- Theatrical release poster
- Directed by: Chandrakant Kulkarni
- Produced by: Chandrakant Kulkarni Nitin Patil Umesh Bagul
- Starring: Prateeksha Lonkar Atul Kulkarni Shreyas Talpade Tushar Dalvi Apoorva Koregave Deepa Shriram Umesh Kamat Priya Bapat Mohan Joshi Vandana Gupte Vijay Divan Manjusha Godase Kimaya Chaubal Pratiksha Khanuilkar
- Music by: Ashok Patki
- Release date: 31 May 2002;
- Country: India
- Language: Marathi

= Bhet =

Bhet is a 2002 Indian Marathi-language film co-produced and directed by Chandrakant Kulkarni.

== Plot ==
Sudha was married earlier to Bhau but they divorce.
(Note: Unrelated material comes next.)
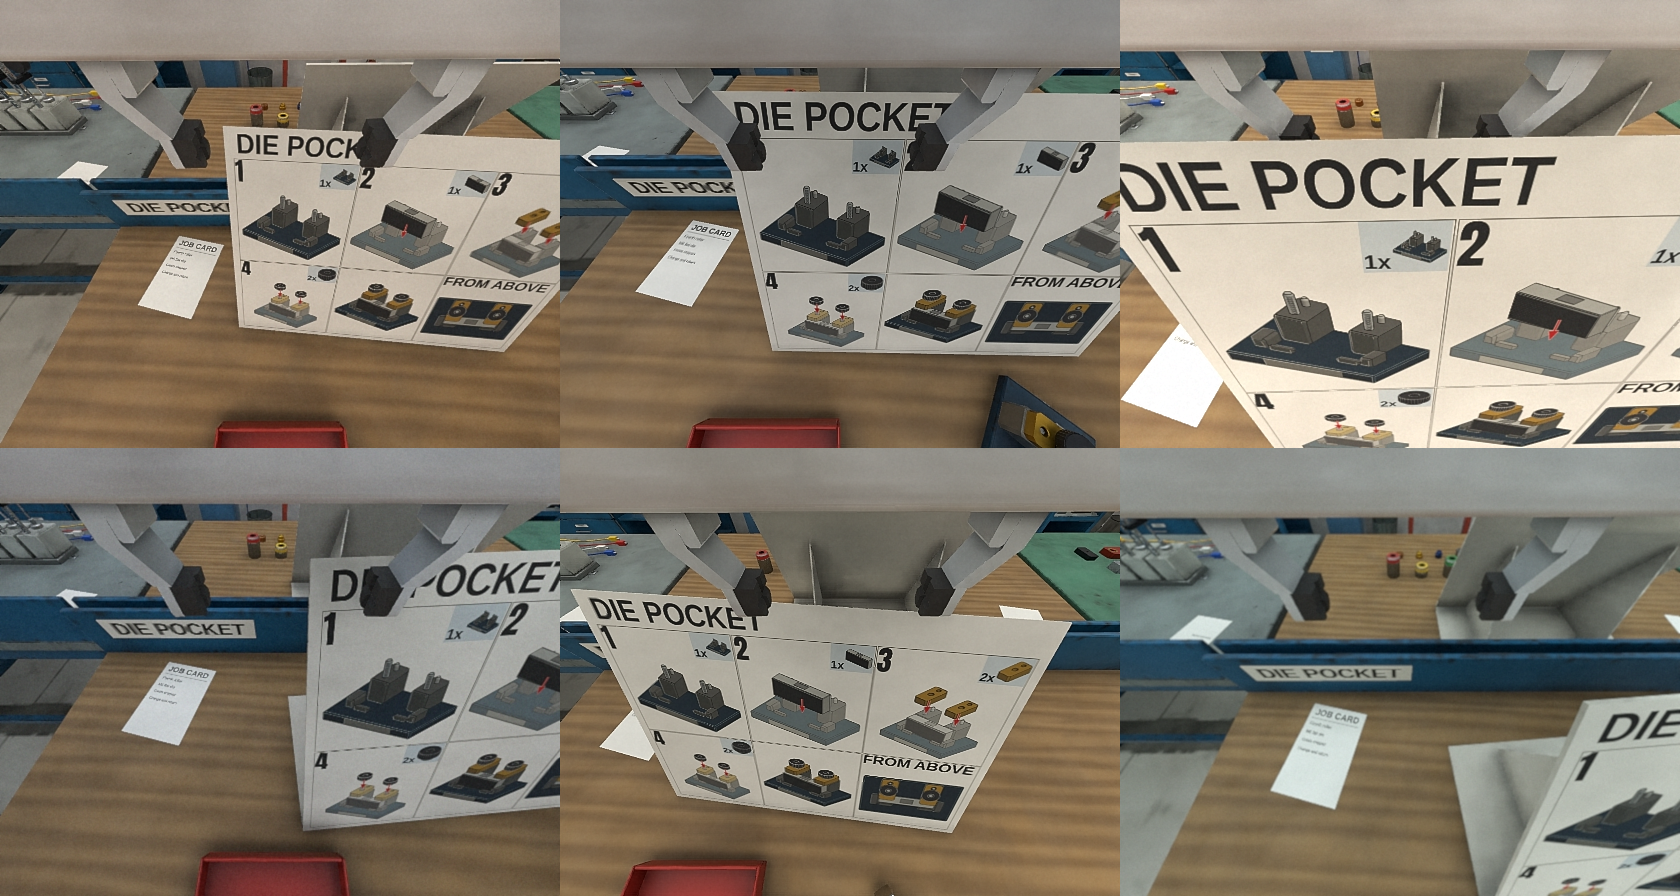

She then marries Satish and has young daughter, Manu. Bhau is also married now. Sudha and Bhau have a 12 year old son Ananda who is staying with his grandmother, uncle and aunt in Nagpur. It has been 8 years since she left and he does not remember her clearly. Sudha also remembers him. Ananda wants to meet his mother, and manages to get Sudha's address. He sends a letter to her. She wants to meet Ananda. But such meeting is not going to be easy with opposition by families. They struggle and meet at the end.

== Cast ==
- Prateeksha Lonkar as Sudha
- Atul Kulkarni as Bhausaheb
- Shreyas Talpade
- Tushar Dalvi as Satish
- Deepa Shriram Lagoo- Bhausaheb's mother
- Suhas Joshi- Sudha's mother
- Mohan Joshi
- Vandana Gupte
- Vijay Divan
- Umesh Kamat
- Manjusha Godase
- Kimaya Chaubal
- Pratiksha Khanuilkar
- Priya Bapat (child artist)
- Apoorva Koregave (child artist) as Ananda

==Soundtrack==
The music has been directed by Ashok Patki, while the lyrics were written by Vinayak Rahatekar.

===Track listing===

| No. | Title | Performer(s) | Length |
|---|---|---|---|
| 1. | "Devoo Prem Ghevu Prem" | Preeti Sagar | 06:19 |
| 2. | "Hasoo Doloo Nachoo" | Preeti Sagar | 06:14 |
| 3. | "He Man" | Preeti Sagar | 05:16 |
| 4. | "Hi Sanjevela Nasheela" | Preeti Sagar | 06:12 |
| 5. | "Nachu Gavu Sarejan" | Preeti Sagar | 03:47 |
| 6. | "Saaja Na Aata" | Preeti Sagar | 05:21 |

==Awards==
Atul Kulkarni won the Maharashtra State Government Award for Best Actor in Supporting Role.